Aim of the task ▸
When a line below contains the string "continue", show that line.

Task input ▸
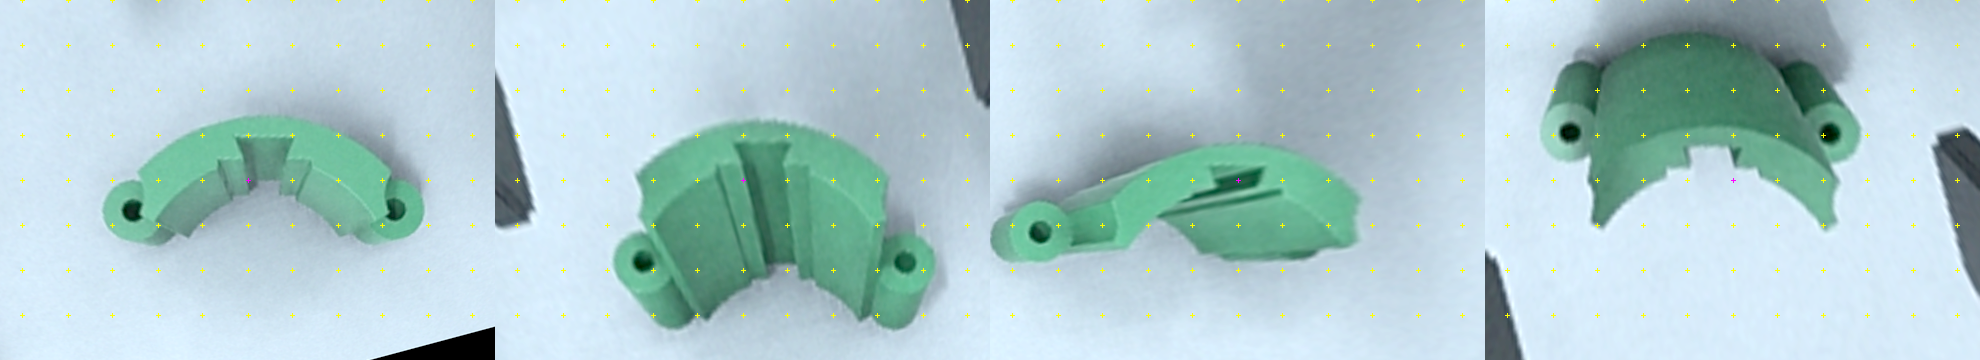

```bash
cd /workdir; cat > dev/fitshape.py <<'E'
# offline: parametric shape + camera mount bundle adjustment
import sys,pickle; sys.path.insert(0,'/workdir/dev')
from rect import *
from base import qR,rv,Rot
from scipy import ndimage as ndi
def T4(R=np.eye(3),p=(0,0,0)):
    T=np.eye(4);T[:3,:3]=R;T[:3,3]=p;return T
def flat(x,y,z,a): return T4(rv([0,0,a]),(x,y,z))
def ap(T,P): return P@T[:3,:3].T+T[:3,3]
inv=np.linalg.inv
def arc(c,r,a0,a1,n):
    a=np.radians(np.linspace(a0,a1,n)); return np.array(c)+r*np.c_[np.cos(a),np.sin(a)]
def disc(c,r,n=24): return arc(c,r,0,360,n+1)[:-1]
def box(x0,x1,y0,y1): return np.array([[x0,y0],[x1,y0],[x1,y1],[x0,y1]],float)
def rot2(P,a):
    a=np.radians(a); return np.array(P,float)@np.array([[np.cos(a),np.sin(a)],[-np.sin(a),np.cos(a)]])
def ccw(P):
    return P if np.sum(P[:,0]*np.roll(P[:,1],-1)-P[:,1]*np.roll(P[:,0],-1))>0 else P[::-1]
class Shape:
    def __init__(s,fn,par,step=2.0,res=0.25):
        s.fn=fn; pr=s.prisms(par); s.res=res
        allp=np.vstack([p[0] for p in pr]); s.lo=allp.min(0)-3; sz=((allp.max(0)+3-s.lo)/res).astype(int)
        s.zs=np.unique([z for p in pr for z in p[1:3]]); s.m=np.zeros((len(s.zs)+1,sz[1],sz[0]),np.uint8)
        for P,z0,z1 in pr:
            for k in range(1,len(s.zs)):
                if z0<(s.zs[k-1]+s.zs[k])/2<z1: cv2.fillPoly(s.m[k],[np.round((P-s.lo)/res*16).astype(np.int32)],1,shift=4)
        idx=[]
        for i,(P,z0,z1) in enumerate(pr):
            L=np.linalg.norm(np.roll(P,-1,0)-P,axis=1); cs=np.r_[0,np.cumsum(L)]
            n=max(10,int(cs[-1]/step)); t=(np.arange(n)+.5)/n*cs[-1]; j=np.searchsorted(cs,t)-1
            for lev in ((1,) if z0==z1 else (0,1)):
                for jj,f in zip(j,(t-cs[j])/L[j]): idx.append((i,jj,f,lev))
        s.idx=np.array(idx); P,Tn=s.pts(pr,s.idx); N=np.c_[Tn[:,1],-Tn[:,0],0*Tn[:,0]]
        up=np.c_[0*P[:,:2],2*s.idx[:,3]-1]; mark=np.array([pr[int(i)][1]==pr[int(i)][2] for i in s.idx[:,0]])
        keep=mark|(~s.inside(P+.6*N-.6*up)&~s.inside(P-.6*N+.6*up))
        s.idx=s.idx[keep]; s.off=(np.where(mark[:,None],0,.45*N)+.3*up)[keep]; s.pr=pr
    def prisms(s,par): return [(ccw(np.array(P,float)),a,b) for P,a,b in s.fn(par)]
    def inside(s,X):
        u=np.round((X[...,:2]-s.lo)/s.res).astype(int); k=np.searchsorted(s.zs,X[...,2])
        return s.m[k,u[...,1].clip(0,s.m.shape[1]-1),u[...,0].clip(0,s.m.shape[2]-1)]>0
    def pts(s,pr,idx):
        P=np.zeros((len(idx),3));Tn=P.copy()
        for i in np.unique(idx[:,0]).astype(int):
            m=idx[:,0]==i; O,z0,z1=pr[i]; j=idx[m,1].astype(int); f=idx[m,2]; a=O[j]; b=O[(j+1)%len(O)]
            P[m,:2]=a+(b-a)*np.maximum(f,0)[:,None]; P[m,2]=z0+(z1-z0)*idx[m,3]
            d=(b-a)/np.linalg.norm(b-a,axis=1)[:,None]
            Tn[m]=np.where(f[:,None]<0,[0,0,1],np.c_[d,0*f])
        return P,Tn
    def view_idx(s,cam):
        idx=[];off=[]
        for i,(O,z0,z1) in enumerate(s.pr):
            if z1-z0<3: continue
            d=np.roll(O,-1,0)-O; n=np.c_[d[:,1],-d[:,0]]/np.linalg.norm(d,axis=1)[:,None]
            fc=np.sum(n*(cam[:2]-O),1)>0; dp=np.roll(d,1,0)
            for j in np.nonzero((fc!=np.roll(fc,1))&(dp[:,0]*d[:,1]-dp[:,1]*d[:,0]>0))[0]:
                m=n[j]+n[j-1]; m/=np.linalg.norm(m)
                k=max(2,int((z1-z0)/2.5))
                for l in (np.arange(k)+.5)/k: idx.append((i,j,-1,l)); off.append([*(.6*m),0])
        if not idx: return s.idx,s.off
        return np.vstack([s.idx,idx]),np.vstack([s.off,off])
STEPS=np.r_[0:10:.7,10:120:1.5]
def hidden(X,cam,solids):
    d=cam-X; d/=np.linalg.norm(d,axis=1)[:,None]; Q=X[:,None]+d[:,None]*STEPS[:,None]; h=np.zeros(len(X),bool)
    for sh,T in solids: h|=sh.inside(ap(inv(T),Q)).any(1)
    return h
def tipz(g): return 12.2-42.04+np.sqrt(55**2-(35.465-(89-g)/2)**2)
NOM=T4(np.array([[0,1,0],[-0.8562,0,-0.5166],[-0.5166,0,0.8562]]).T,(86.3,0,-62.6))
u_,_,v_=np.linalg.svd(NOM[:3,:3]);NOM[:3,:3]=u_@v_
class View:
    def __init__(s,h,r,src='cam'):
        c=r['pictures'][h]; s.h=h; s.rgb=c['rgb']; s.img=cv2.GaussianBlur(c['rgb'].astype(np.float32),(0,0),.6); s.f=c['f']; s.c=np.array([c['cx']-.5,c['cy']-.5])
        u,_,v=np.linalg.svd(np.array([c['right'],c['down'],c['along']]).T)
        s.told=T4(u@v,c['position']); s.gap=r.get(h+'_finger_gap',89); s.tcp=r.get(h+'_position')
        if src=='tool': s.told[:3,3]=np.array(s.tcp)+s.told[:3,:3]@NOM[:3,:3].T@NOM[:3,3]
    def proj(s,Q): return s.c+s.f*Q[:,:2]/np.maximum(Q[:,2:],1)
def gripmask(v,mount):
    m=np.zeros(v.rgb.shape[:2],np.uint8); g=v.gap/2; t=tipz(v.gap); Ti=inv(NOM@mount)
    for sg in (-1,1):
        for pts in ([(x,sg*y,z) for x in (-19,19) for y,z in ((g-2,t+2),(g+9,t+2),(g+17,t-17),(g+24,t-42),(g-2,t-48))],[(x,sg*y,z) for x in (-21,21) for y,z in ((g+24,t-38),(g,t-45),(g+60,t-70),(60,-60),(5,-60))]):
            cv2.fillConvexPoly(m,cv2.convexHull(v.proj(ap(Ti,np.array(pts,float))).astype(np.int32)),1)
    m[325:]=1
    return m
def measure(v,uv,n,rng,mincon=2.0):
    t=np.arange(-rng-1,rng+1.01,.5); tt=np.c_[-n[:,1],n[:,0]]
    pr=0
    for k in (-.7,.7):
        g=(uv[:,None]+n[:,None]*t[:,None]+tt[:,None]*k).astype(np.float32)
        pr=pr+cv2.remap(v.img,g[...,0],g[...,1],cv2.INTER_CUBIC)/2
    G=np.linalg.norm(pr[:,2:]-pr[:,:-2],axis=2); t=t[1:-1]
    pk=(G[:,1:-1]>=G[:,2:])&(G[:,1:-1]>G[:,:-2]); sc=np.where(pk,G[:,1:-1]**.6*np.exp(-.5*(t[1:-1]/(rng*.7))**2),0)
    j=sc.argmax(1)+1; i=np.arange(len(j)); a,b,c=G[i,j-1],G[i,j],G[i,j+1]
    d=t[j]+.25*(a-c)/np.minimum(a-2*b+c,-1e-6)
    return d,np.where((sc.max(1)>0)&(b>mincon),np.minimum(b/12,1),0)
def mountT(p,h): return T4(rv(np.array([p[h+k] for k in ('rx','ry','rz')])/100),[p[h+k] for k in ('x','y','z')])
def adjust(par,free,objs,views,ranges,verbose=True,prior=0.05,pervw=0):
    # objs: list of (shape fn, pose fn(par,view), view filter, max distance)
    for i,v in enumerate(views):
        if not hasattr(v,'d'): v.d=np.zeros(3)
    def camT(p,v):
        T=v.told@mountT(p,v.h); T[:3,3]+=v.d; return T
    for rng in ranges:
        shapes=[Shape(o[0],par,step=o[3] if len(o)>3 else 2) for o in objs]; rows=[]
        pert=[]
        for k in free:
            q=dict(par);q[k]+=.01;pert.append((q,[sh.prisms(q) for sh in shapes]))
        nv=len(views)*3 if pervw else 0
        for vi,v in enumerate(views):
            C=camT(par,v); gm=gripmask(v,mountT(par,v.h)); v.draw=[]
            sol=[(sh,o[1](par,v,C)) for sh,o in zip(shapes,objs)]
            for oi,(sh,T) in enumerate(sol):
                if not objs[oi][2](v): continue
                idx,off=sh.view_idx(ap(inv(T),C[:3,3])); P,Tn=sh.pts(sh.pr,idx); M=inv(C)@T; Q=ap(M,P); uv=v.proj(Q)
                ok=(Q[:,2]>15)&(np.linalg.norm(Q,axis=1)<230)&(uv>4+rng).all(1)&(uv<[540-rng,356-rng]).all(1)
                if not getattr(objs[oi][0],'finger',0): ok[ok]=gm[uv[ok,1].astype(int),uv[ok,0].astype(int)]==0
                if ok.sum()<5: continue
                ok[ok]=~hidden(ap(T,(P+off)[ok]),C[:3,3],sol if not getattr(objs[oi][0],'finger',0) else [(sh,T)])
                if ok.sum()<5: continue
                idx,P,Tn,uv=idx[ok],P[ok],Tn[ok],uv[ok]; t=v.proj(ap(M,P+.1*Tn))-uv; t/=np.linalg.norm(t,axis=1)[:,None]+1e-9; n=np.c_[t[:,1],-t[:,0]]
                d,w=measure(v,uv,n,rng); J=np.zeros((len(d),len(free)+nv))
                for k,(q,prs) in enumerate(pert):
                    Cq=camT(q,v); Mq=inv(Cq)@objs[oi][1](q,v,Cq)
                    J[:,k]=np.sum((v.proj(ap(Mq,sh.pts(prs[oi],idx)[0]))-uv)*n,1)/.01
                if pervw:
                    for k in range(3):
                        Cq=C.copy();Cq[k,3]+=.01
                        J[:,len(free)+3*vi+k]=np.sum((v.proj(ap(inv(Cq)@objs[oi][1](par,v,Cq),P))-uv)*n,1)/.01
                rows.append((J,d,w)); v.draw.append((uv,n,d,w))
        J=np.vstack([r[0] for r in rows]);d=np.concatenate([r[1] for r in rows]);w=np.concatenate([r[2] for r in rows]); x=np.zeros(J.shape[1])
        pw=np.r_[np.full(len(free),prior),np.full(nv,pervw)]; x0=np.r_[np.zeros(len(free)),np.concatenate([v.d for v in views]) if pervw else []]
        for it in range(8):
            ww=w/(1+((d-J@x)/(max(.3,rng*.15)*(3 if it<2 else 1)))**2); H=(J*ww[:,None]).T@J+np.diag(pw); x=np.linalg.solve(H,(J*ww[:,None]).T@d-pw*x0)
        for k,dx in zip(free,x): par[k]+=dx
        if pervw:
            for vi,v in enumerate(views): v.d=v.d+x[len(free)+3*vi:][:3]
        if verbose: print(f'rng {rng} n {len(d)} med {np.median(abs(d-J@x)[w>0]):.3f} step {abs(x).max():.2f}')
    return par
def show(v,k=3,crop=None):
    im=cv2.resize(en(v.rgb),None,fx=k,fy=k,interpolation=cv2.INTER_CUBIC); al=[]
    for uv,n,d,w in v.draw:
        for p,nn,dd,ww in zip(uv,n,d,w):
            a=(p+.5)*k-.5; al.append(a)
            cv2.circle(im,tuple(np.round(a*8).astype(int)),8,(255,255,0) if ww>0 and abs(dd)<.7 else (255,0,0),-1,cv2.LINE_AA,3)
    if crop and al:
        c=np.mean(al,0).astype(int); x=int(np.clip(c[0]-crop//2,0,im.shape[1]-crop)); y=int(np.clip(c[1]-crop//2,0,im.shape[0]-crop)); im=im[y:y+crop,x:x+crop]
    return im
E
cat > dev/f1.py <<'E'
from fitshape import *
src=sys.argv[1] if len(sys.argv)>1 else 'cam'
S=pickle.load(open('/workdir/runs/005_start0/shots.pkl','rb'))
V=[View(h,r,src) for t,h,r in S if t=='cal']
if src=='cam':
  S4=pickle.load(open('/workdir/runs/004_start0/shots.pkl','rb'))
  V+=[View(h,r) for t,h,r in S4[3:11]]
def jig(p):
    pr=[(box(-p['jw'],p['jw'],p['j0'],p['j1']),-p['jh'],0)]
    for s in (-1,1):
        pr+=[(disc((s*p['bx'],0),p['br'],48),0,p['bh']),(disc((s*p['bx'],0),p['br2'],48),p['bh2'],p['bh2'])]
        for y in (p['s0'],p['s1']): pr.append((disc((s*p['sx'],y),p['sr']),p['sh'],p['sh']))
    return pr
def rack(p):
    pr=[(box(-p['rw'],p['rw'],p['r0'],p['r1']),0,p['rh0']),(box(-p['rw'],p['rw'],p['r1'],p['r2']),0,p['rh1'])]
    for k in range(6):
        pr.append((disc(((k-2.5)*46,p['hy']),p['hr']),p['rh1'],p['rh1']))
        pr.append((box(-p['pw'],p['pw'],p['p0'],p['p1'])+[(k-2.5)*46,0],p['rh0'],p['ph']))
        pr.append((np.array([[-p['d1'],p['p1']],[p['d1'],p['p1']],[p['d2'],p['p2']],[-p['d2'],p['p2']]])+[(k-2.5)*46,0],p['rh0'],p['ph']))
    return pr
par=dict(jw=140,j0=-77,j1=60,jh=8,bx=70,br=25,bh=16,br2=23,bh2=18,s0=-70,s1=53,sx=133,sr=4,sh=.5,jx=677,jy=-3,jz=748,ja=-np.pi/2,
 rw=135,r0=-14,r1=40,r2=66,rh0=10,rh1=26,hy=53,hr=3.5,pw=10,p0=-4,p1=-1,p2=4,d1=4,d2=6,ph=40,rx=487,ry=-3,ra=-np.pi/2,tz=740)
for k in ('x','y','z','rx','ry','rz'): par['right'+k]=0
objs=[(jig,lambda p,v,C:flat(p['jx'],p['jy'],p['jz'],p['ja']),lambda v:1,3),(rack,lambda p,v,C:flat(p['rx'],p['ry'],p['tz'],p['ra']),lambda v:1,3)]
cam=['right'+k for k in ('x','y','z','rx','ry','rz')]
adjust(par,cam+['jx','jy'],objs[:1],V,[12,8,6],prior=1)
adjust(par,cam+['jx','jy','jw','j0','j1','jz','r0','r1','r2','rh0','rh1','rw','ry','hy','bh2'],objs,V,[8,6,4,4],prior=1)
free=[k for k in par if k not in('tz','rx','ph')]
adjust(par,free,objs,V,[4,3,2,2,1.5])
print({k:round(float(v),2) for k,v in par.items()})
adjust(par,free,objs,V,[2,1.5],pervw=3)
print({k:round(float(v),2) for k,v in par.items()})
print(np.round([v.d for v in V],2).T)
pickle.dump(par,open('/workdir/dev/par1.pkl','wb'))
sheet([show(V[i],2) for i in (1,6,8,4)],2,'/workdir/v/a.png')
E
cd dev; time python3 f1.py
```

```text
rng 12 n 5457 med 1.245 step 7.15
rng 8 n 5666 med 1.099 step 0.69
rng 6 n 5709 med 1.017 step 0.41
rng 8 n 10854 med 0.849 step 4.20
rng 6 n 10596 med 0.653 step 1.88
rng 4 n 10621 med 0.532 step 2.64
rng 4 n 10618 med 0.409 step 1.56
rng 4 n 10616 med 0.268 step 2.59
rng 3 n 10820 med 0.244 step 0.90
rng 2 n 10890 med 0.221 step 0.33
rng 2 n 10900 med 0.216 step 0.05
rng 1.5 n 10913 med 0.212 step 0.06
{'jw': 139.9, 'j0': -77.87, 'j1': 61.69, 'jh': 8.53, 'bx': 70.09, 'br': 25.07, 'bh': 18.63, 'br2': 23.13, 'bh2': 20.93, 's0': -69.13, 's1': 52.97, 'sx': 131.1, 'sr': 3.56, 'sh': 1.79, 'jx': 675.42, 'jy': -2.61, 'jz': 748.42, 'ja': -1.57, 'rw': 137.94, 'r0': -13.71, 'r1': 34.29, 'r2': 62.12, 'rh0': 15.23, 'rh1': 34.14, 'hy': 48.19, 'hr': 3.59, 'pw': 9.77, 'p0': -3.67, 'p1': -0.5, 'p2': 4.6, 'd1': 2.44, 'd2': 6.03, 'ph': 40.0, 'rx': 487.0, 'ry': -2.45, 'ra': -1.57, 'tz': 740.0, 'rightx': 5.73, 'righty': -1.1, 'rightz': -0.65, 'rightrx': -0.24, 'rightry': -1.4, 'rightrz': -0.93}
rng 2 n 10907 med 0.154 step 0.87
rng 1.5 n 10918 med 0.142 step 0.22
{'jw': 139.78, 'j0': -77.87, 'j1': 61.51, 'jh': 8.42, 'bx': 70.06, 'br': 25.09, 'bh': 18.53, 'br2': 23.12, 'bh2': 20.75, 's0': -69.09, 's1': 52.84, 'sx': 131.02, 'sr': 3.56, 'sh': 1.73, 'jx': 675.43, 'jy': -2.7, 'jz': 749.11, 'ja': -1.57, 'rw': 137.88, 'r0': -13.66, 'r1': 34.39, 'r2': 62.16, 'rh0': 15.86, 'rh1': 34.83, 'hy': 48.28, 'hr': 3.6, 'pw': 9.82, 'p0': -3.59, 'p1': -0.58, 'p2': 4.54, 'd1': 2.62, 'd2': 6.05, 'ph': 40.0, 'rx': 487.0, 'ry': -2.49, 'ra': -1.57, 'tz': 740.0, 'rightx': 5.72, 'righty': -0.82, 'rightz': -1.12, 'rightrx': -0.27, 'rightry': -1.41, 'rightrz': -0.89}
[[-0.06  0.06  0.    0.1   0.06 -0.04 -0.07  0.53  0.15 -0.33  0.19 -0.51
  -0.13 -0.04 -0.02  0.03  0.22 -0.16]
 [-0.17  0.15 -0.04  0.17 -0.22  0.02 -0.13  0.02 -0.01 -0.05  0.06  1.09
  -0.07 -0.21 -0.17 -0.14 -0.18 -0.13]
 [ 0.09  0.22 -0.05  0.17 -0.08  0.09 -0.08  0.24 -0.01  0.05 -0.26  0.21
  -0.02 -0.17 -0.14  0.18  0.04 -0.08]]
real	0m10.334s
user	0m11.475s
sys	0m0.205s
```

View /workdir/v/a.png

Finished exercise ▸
            if z1-z0<3: continue
                if not objs[oi][2](v): continue
                if ok.sum()<5: continue
                if ok.sum()<5: continue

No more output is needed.